The "Mud Thing"
When I walked into the exam room, Walter (not his real name) was sitting in the exam chair slightly slumped over. His head came up quickly when I entered. "I can't see!" he blurted out. I knew Walter. He had an interesting story. He had been a drug dealer, done prison time for his crimes, had come to Christ in prison, and, when released from prison, had started a small church in North Bryan. Our men's Bible study supported the church and I had visited on one occasion, attending the Sunday service.
I greeted Walter and his wife and moved to the desk to view Walter's chart. Indeed he could not see. He could barely make out the 20/400 E on the eye chart. I glanced through Walter's chart,
noting that he was an insulin dependent diabetic. I moved over to examine him at the slit lamp.
He had dense posterior subcapsular cataracts in each eye. I laid him back in the chair and examined his retinas with the indirect ophthalmoscope. He had no signs of diabetic retinopathy.
I sat him up and moved my stool close to him so that we could talk. I informed him of the cataracts but assured him that I could remove them, replace them with lens implants, and fully restore his vision. This only partially reassured him. The idea of someone doing surgery on his eyes made his hands shake. I did my best to increase his confidence and then left the room so that the staff could schedule his surgery.
We did Walter's surgery the following Monday. As I entered the exam room on Tuesday morning, I noted that he had removed the bandage and protective eye shield. Suddenly Walter jumped up from the exam chair and took 2 or 3 very fast steps toward me. I froze. He was a very large man and I did not know what to expect. He took two more steps toward me, wrapped both arms around me, lifted me off my feet, held me suspended in the air for a few moments and then put me down on my feet. He stepped back, threw both arms into the air, and exclaimed, "You're just like JESUS!!" Greatly relieved that Walter had recovered his vision, I laughed and shook my head. "No," I said, "I can't do the mud thing." He looked at me quizzically, then smiled knowingly and nodded his head.
So what's "the mud thing?"
John relates this story in the Ninth chapter of his Gospel. It is a remarkable story in many ways.
Here's what he says.
"As he went along he (Jesus) saw a man blind from birth. His disciples asked him, "Rabbi, who sinned, this man or his parents, that he was born blind?' "Neither this man nor his parents sinned,' said Jesus, "but this happened so that the works of God might be displayed in him. As long as it is day, we must do the works of him who sent me. Night is coming when no one can work. While I am in the world, I am the light of the world'.
After saying this, he spit on the ground, made some mud with the saliva, and put it on the man's eyes. 'Go,' he told him, 'wash in the Pool of Siloam' (this means 'sent'). So the man went and washed and came home seeing." John 9: 1-7.
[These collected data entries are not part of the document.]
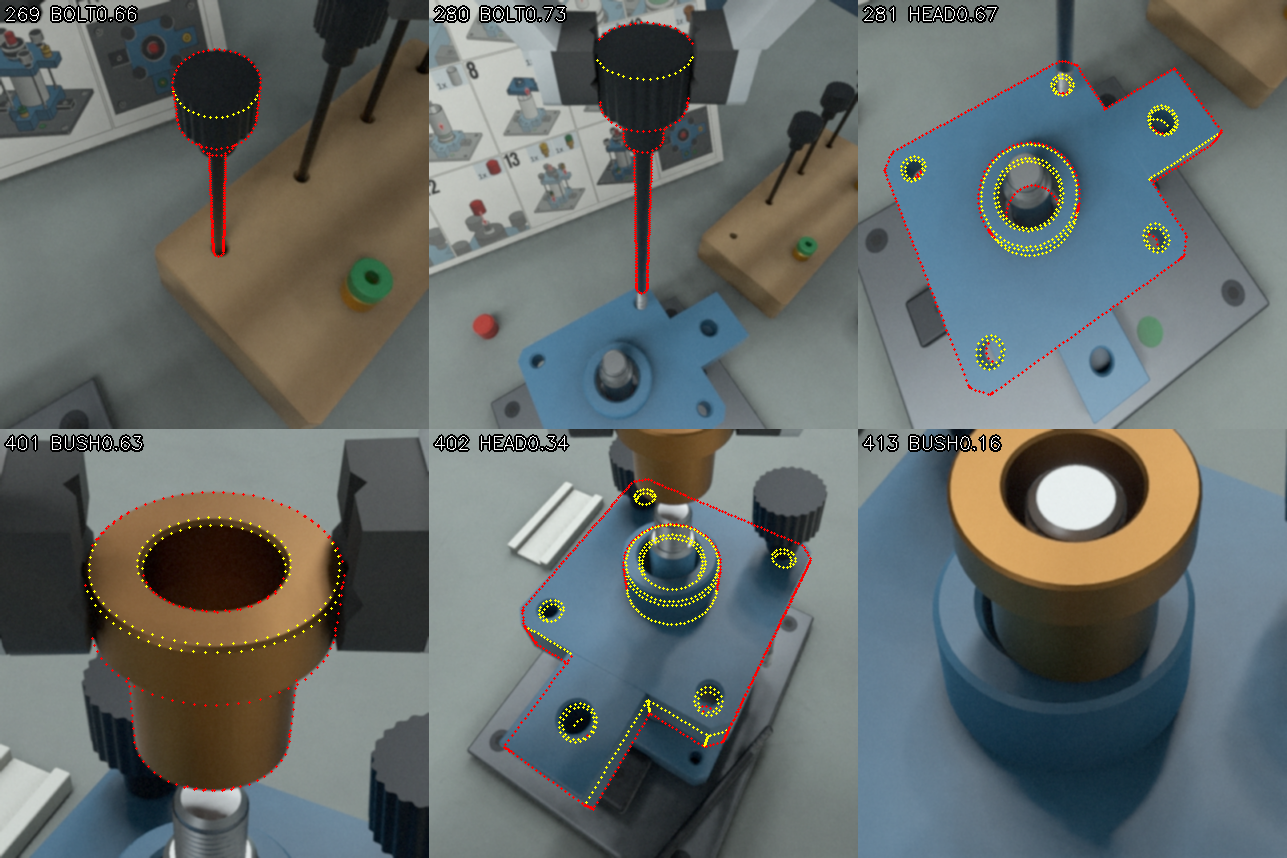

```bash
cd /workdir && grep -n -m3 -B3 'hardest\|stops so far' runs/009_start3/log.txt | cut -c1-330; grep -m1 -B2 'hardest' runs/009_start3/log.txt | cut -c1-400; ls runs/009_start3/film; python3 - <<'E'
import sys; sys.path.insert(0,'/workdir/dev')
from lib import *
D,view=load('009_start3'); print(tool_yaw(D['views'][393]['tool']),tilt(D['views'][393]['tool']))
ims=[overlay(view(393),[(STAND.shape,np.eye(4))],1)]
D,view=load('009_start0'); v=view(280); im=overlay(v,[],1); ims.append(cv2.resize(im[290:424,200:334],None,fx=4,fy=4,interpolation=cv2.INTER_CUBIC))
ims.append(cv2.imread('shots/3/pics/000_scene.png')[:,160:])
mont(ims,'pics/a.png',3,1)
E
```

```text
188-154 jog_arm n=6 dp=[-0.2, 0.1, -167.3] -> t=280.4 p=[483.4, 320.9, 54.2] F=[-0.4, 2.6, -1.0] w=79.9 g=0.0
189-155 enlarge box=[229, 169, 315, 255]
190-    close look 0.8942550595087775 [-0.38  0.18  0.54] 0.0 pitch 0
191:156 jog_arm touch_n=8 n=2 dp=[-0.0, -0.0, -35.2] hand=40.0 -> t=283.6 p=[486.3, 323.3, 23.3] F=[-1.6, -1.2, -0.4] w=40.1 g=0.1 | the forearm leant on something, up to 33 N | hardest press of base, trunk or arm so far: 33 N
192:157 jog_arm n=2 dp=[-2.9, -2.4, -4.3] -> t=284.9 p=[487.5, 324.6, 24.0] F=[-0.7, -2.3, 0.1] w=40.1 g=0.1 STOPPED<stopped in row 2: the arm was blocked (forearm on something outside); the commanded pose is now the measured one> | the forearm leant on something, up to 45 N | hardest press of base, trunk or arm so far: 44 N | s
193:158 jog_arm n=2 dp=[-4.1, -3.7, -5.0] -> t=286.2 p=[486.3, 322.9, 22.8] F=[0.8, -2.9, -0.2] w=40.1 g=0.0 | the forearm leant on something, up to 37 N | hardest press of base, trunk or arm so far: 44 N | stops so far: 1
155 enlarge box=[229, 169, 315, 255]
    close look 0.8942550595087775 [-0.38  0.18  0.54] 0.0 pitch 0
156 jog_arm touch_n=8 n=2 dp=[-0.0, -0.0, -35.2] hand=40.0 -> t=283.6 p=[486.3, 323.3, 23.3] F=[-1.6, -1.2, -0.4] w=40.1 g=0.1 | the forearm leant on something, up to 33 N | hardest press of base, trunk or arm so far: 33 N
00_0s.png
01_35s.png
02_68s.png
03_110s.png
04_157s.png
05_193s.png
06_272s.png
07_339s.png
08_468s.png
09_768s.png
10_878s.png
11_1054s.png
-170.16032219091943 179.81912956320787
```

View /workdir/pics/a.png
The remainder of the story (verses 8 - 41), is truly remarkable. It is dramatic in that those surrounding the man (friends, family, religious leaders) struggle with both what has occurred and how it could have occurred. They are confronted with an astonishing miracle, a "this could never happen" kind of thing. But it has happened. Now they struggle with "how could this happen?" (what's the origin of the miracle). Here the conclusion for each individual lies not in their "physical blindness" but in their "spiritual blindness"; the inability to see God at work right in front of them. The religious leaders, at a loss to explain what has happened, repeatedly question the man who has recovered his sight.
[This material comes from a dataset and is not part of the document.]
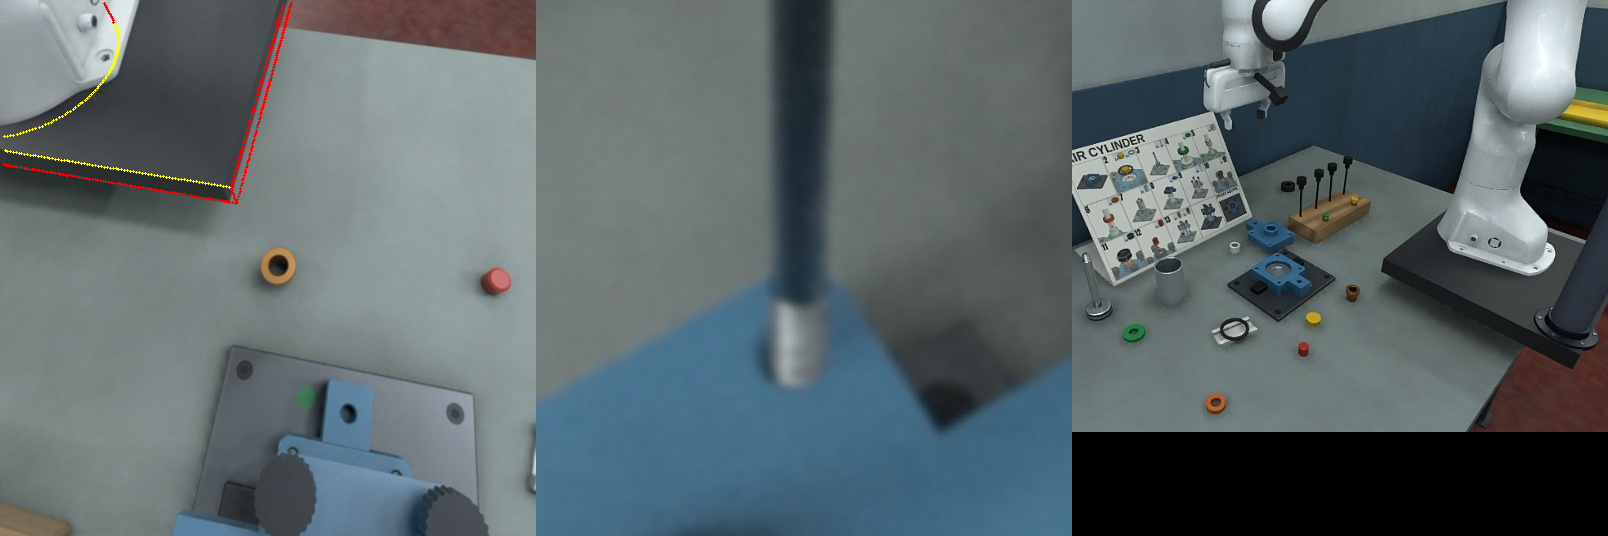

"He answered, 'I have told you already and you did not listen. Why do you want to hear it again? Do you want to become his disciples too?'
Then they hurled insults at him and said, 'You are this fellow's disciple! We are disciples of Moses! We know that God spoke to Moses, but as for this fellow, we don't even know where he comes from.
The man answered, 'Now that is remarkable! You don't know where he comes from, yet he opened my eyes. We know that God does not listen to sinners. He listens to the Godly person
who does his will. Nobody has ever heard of a man opening the eyes of a man born blind. If this man were not from God, he could do nothing.'
To this they replied, 'You were steeped in sin at birth; how dare you lecture us! And they threw him out". John 9: 27-34.
The contrast here is wonderful. A man born physically blind gains his sight; religious leaders who are physically sighted, remain spiritually blind. But the man who has gained his physical sight, is still in need of an increase of "spiritual sight."
"Jesus heard that they had thrown him out, and when he found him, he said, "Do you believe in the Son of Man?"
"Who is he, sir," the man asked. "Tell me so that I may believe in him."
Jesus said, "You have now seen him; in fact he is the one speaking with you."
Then the man said, "Lord, I believe," and he worshipped him. John 9: 35-37.
Physical blindness and spiritual blindness. The vast majority of us who fortunately don't suffer from extreme physical blindness, do have a degree of spiritual blindness. How do we overcome it? Where do we find a remedy for that? Go to Jesus. Ask Him to remove our spiritual blindness. He may not need to do "the mud thing" to enable us to see, but he will help us to see Him.
And then we will no longer be spiritually blind.